At the very least, examination of the scrotum, inguinal regions and abdomen should be performed. Chest examination may detect abnormal signs due to metastatic lung deposits.
Investigations
Bloods
Three tumour markers are performed to evaluate testicular tumours:
- AFP is elevated in a number of testicular germ cell tumours, and suggests the presence of embryonal carcinoma or yolk sac carcinoma.
- β-hCG is produced by syncytiotrophoblastic cells, which can be found in a small number of otherwise 'pure' germ cell tumours (including seminoma). They are always found in choriocarcinoma and this must be excluded if the β-hCG is elevated
- LDH is not a specific test but, if elevated, can be used to estimate tumour burden and response to disease
Imaging
CT of the chest, abdomen and pelvis is essential for staging purposes. If a patient has cerebral symptoms or choriocarcinoma then a CT brain is also warranted.
Staging
Australian guidelines on staging can be found here.
TNM Staging
The TNM system is used to stage testicular malignancy. Importantly, there are only three levels of overall stage (I, II, III) and serum markers are also considered in the staging system (S stage).
T Stage
T0 - No evidence of primary tumour
Tis - Intratubular Germ Cell Neoplasia
T1 - Tumour limited to testis/epididymis; no invasion into tunica vaginalis; no lymphovascular invasion
T2 - As for T1 but with lymphovascular invasion or involvement of tunica vaginalis
T3 - Invasion of spermatic cord
T4 - Invasion of scrotum
N Stage
N0 - No regional node involvement
N1 - Lymph node metastases, less than 2 cm AND no more than 5 nodes involved
N2 - Lymph node metastases, 2 - 5 cm, OR more than 5 nodes involved
N3 - Lymph node metastases > 5 cm
M Stage
M0 - No distant metastasis
M1a - Non-regional lymph node or lung metastases
M1b - Other metastases
S Stage
Stage | β-hCG | AFP | LDH |
---|---|---|---|
S0 | Not elevated | Not elevated | Not elevated |
S1 | < 5,000 | < 1,000 | < 1.5 × normal |
S2 | 5,000 - 10,000 | 1,000 - 10,000 | 1.5 - 10 × normal |
S3 | > 10,000 | > 10,000 | > 10 × normal |
Final Stage
Stage | T stage | N stage | M stage | S stage |
---|---|---|---|---|
0 | Tis | N0 | M0 | S0 |
IA | T1 | N0 | M0 | S0 |
IB | T2-4 | N0 | M0 | S0 |
IS | Any | N0 | M0 | S1-3 |
IIA | Any | N1 | M0 | S0-1 |
IIB | Any | N2 | M0 | S0-1 |
IIC | Any | N3 | M0 | S0-1 |
IIIA | Any | Any | M1a | S0-1 |
IIIB | Any | Any | M1a | S2 |
IIIC | Any | Any | M1a | S3 |
IIIC | Any | Any | M1b | Any |
IGCCCG Staging
The International Germ Cell Cancer Collaborative Group (IGCCCG) have determined an additional staging method for germ cell tumours, dividing prognosis into 'good', 'intermediate' and 'poor' depending on staging investigations. It is often recommended that the IGCCCG system be used for determining therapy for metastatic disease.

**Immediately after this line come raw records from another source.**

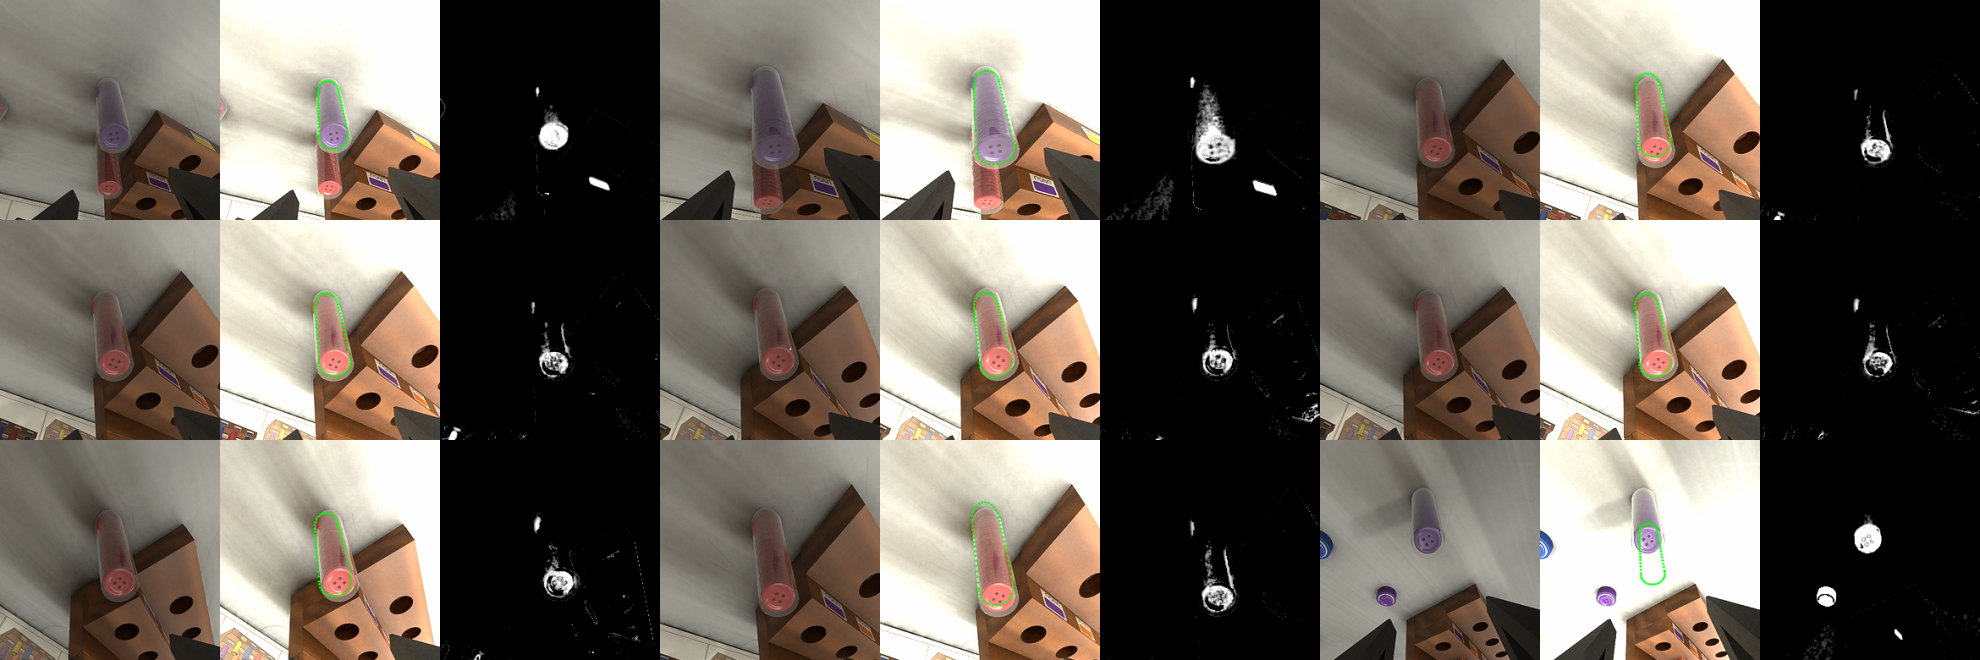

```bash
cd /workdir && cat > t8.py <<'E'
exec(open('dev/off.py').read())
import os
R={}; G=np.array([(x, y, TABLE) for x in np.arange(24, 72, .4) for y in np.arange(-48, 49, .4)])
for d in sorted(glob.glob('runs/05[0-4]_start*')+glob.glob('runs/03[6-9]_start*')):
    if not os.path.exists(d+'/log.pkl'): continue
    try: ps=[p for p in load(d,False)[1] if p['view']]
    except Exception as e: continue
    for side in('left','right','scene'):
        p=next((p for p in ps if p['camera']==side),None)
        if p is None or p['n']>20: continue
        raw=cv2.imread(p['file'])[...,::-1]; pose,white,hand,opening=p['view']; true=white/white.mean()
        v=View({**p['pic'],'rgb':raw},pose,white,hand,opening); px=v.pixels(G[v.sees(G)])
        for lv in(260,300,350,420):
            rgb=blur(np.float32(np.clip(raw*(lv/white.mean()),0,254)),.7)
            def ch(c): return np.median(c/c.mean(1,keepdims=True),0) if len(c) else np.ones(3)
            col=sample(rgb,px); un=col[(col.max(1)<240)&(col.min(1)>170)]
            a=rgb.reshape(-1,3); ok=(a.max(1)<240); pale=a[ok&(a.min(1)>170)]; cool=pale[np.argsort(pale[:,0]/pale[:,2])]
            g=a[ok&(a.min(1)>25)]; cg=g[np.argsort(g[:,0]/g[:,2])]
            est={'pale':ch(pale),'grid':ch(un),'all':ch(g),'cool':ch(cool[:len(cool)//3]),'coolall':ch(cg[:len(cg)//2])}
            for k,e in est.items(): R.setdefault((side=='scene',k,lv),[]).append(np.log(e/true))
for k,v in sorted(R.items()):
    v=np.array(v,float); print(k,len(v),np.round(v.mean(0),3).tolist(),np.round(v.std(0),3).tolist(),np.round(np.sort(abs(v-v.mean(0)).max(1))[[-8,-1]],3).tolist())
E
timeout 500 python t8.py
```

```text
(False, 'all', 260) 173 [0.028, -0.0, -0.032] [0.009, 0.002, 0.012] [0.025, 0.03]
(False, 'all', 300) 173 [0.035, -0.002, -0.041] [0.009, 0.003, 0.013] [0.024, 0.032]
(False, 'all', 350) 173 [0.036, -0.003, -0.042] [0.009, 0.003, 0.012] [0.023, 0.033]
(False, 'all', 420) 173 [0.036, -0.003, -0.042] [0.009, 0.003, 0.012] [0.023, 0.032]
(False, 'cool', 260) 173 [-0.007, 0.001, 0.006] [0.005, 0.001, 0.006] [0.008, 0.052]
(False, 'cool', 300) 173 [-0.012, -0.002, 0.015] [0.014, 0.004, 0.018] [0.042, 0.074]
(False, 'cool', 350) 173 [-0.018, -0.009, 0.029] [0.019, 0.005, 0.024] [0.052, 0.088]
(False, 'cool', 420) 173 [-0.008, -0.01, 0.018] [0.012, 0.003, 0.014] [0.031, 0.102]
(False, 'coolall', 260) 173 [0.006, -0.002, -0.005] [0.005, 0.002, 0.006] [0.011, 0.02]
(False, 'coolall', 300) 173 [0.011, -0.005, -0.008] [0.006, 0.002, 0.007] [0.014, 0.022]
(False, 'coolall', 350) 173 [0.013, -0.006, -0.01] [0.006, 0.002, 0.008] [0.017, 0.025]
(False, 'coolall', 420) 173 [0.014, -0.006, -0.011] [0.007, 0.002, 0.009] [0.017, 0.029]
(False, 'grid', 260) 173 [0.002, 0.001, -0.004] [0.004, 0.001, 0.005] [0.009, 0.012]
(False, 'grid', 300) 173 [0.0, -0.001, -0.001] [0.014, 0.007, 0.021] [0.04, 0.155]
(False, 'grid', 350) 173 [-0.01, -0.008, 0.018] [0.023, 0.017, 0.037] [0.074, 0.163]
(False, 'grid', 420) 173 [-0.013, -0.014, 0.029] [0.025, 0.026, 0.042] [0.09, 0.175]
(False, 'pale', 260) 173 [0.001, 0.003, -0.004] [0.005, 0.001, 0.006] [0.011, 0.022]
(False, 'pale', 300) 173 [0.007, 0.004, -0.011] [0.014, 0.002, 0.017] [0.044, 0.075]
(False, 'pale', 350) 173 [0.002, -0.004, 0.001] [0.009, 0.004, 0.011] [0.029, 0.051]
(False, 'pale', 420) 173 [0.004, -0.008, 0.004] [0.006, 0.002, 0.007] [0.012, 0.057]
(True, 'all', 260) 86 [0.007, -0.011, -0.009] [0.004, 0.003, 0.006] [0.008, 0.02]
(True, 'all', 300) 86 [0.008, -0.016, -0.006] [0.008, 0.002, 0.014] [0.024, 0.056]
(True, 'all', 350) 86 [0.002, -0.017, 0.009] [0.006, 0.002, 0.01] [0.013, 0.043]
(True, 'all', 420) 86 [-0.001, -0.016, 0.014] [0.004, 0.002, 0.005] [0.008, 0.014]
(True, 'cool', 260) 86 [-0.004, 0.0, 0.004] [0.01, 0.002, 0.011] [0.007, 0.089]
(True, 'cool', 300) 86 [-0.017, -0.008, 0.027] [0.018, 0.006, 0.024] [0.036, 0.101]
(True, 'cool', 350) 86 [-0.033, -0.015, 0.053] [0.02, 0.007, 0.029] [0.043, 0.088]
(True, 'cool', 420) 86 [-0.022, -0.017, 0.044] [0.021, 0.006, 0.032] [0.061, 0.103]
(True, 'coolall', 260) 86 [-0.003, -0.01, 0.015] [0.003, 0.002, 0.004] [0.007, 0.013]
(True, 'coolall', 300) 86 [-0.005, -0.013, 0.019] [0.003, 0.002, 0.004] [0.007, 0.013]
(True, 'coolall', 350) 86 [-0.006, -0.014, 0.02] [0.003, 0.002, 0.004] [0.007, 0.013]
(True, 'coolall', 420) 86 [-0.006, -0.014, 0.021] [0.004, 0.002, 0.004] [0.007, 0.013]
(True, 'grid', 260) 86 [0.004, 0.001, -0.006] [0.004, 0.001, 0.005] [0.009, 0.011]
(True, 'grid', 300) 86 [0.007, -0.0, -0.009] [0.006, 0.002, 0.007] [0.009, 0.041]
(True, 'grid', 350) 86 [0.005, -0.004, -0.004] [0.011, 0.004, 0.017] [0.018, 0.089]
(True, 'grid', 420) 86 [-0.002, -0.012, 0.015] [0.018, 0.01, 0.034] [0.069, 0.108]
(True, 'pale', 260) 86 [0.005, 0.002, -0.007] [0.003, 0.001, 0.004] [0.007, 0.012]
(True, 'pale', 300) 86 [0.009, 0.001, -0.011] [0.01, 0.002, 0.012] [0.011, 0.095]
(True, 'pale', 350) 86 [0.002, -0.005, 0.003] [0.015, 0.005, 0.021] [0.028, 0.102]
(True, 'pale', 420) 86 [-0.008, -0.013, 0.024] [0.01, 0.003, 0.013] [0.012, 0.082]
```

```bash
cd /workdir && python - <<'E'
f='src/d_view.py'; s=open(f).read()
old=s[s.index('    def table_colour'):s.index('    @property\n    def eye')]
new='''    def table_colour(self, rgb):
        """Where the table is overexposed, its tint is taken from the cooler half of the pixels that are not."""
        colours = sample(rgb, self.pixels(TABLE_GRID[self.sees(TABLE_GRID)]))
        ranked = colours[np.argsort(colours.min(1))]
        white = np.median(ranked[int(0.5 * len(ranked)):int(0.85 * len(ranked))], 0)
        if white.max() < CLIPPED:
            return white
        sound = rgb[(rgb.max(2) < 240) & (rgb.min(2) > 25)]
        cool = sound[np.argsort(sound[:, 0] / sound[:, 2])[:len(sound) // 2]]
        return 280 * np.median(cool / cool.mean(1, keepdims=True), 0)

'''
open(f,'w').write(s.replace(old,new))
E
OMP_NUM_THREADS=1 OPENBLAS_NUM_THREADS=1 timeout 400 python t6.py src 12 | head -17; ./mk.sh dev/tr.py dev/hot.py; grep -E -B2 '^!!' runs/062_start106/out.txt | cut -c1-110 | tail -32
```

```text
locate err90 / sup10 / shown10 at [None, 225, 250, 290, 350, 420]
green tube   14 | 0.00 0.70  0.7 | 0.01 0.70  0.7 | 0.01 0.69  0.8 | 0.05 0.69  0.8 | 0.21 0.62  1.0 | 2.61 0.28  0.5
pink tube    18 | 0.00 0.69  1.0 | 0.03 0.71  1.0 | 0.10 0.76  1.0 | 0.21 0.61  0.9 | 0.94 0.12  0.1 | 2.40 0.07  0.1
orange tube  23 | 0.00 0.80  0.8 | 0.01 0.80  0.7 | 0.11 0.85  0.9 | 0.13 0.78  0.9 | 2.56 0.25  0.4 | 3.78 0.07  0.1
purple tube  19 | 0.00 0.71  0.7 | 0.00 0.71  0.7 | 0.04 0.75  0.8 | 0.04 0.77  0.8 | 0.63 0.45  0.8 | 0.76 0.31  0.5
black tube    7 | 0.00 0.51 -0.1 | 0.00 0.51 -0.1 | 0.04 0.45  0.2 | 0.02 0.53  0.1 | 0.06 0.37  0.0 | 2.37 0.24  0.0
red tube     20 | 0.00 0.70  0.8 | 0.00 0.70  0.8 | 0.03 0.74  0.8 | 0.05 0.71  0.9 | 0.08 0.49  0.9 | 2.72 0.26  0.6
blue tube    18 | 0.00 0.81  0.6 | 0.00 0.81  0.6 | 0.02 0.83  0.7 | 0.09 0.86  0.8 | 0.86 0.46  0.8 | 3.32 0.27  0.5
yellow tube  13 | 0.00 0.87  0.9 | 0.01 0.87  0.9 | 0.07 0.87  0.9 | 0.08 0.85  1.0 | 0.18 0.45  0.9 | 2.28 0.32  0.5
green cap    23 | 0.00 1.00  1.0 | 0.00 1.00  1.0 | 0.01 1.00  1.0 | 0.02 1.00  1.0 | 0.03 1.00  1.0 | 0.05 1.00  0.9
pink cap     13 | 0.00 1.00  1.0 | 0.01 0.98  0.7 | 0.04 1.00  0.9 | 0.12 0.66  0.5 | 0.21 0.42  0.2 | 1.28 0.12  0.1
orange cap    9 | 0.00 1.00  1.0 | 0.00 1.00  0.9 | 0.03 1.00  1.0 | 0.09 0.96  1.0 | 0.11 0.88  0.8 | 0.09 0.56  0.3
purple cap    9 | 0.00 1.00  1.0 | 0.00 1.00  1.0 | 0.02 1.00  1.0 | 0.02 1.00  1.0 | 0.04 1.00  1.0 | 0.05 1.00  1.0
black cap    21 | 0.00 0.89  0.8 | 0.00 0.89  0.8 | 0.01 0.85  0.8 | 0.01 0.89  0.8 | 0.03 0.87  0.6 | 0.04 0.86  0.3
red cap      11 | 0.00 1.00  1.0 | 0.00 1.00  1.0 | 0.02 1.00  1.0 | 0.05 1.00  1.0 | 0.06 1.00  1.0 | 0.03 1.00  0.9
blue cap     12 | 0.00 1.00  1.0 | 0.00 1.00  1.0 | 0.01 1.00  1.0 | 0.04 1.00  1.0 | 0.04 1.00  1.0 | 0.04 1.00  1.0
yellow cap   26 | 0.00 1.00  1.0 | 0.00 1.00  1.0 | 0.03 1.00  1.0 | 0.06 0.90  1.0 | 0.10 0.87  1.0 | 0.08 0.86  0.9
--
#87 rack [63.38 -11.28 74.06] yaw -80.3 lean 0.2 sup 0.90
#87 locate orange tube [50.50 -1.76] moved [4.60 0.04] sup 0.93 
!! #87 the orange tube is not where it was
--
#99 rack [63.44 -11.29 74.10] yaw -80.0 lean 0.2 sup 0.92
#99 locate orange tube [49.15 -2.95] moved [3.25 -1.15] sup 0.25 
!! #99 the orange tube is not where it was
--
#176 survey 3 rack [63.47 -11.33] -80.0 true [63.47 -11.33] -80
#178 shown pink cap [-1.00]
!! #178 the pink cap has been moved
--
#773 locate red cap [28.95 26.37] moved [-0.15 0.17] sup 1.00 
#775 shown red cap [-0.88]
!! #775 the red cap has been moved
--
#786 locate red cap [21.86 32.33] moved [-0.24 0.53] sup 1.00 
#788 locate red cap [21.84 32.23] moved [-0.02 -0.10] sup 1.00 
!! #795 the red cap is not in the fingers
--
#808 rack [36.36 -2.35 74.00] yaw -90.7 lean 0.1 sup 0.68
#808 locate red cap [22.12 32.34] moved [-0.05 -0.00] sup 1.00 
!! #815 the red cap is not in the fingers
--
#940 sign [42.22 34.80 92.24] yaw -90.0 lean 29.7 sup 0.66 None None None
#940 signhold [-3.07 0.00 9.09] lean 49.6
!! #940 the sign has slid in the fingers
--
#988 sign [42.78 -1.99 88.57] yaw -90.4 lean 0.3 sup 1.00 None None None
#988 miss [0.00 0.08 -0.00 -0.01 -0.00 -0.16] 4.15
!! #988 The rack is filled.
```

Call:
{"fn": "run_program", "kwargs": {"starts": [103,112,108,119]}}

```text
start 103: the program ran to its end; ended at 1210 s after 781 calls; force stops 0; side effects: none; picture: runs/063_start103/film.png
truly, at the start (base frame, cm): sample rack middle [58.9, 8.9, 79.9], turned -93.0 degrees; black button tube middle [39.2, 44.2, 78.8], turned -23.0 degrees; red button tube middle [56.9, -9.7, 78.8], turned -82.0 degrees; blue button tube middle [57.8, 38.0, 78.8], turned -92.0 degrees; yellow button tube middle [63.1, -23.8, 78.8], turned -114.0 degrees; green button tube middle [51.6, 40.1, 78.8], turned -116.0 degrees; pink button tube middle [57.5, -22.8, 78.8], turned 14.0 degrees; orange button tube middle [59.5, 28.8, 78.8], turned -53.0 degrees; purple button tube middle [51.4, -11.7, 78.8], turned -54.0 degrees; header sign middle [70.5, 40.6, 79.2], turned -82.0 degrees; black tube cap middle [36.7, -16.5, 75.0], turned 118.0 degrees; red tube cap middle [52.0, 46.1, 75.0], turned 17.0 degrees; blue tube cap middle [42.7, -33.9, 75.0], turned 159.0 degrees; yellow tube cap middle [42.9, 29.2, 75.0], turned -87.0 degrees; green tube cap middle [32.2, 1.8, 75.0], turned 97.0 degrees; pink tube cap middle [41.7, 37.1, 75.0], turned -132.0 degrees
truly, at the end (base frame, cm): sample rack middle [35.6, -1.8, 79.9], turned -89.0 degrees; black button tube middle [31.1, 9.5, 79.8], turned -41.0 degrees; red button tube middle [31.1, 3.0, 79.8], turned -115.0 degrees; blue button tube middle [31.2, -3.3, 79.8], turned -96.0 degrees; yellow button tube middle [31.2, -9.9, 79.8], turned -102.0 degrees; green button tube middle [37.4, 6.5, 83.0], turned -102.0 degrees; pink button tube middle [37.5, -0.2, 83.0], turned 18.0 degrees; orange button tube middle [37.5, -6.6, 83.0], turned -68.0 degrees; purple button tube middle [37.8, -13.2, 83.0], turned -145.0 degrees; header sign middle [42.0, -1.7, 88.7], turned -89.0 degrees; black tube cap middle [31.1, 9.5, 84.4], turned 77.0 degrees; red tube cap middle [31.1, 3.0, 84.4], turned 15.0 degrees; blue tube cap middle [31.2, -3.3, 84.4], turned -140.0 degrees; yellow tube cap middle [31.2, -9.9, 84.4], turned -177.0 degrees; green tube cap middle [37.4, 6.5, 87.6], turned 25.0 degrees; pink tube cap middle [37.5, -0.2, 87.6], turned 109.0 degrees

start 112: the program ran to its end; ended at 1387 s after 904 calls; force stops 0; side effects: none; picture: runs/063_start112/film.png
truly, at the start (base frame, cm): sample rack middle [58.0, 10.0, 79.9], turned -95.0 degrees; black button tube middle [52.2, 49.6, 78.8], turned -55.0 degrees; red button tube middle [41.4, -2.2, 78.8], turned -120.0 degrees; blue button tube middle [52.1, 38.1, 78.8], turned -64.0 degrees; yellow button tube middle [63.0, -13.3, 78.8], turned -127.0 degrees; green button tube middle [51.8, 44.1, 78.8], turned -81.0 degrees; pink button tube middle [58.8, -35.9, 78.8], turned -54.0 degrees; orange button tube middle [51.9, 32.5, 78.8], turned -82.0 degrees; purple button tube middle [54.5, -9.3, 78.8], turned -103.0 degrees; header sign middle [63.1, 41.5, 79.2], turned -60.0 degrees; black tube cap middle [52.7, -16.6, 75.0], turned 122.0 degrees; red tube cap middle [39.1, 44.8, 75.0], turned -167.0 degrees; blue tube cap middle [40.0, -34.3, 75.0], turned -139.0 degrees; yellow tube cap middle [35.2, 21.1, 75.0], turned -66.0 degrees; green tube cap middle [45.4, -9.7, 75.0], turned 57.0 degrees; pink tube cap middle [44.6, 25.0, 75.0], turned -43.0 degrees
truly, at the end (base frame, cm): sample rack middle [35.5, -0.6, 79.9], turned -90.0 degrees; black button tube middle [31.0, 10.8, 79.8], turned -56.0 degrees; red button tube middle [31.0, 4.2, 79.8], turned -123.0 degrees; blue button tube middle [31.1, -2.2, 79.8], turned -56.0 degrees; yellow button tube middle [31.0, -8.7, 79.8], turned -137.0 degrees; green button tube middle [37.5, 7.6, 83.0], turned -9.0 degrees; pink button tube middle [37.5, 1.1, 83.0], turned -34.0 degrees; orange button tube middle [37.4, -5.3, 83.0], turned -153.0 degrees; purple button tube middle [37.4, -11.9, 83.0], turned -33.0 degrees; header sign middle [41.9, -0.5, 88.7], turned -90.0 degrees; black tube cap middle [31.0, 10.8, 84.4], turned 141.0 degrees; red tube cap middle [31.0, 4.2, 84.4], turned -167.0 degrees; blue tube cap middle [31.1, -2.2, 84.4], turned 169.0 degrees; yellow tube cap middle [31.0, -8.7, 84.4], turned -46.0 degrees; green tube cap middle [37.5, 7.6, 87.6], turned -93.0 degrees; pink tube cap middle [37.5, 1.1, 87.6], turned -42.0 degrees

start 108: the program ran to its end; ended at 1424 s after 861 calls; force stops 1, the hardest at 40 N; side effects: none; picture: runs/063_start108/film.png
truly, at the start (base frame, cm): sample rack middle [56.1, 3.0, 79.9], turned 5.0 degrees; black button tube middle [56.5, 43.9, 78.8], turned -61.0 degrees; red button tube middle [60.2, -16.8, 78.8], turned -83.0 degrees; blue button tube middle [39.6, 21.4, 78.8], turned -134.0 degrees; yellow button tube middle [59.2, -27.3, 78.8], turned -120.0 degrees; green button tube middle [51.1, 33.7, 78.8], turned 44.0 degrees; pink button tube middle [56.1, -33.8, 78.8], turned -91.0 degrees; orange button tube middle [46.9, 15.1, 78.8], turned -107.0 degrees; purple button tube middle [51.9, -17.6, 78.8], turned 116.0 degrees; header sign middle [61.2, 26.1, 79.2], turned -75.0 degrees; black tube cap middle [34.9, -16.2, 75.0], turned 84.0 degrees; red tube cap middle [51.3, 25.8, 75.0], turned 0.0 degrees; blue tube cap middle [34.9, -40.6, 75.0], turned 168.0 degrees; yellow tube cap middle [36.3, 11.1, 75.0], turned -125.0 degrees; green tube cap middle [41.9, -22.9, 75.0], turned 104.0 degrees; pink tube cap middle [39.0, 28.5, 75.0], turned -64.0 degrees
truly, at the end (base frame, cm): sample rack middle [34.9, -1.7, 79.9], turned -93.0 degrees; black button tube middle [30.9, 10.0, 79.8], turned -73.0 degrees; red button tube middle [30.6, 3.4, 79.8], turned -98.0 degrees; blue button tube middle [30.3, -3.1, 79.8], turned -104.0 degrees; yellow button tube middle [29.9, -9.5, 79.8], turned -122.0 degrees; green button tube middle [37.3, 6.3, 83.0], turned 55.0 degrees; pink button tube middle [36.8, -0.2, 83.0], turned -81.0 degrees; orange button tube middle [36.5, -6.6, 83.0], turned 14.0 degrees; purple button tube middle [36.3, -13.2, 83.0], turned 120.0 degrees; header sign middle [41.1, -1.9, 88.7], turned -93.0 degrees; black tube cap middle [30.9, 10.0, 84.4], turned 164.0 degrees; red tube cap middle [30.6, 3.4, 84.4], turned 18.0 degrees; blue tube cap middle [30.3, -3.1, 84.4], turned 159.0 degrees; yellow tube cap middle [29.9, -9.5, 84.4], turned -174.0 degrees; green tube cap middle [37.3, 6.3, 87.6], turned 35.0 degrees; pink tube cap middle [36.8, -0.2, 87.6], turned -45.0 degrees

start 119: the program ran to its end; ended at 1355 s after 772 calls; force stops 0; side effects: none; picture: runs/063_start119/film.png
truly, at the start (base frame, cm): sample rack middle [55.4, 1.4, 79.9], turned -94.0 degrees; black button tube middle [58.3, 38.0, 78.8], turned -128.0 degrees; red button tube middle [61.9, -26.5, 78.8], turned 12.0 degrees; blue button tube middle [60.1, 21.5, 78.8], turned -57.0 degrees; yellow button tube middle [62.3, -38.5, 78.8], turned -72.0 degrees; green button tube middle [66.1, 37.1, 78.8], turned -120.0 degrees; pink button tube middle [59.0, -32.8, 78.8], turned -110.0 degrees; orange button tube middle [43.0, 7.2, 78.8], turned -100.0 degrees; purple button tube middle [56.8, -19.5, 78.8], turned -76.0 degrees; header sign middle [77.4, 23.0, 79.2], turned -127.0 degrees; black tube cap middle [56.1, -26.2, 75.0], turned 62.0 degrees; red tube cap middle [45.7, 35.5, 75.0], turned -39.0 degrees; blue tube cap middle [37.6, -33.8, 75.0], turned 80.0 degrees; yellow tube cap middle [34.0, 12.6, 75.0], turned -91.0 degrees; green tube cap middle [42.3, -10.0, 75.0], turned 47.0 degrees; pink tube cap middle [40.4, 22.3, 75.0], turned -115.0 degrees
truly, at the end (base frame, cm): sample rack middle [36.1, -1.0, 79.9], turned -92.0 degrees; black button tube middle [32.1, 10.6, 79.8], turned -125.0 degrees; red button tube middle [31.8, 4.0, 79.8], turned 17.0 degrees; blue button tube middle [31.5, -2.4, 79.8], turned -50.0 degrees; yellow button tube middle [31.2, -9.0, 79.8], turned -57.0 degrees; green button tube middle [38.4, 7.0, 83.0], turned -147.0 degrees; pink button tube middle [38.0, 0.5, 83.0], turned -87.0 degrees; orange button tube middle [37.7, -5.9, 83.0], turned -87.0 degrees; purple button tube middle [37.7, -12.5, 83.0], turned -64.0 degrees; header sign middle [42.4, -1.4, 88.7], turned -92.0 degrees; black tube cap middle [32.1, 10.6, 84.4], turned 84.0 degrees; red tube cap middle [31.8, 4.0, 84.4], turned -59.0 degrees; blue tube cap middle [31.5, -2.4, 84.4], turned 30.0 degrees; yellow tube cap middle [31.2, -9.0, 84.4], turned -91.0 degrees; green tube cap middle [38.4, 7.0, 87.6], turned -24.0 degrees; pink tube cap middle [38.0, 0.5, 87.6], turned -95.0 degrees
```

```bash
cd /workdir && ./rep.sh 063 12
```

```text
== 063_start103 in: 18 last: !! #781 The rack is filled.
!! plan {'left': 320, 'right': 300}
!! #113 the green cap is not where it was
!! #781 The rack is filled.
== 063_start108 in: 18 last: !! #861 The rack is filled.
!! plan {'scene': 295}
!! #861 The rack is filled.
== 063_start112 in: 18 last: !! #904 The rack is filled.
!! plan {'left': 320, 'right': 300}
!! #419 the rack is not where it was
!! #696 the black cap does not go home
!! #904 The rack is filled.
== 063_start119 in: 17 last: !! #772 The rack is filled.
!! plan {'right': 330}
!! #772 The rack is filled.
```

Stage | Seminoma | NSGCT | TNM Equivalent |
---|---|---|---|
Good | Any primary site AND normal tumour markers AND no non-pulmonary metastases |
Testis/Retroperitoneal Primary AND no non-pulmonary metastases AND low tumour markers |
I - IIIA |
Intermediate | Elevated β-hCG | Testis/Retroperitoneal Primary AND no non-pulmonary metastases AND medium tumour markers |
IIIB |
Poor | Not applicable | Mediastinal Primary OR non-pulmonary metastases OR high tumour markers |
IIIC |
The latest release of the TNM staging criteria incorporates the IGCCCG recommendations by splitting Stage III into three sub-stages depending on tumour markers (S stage).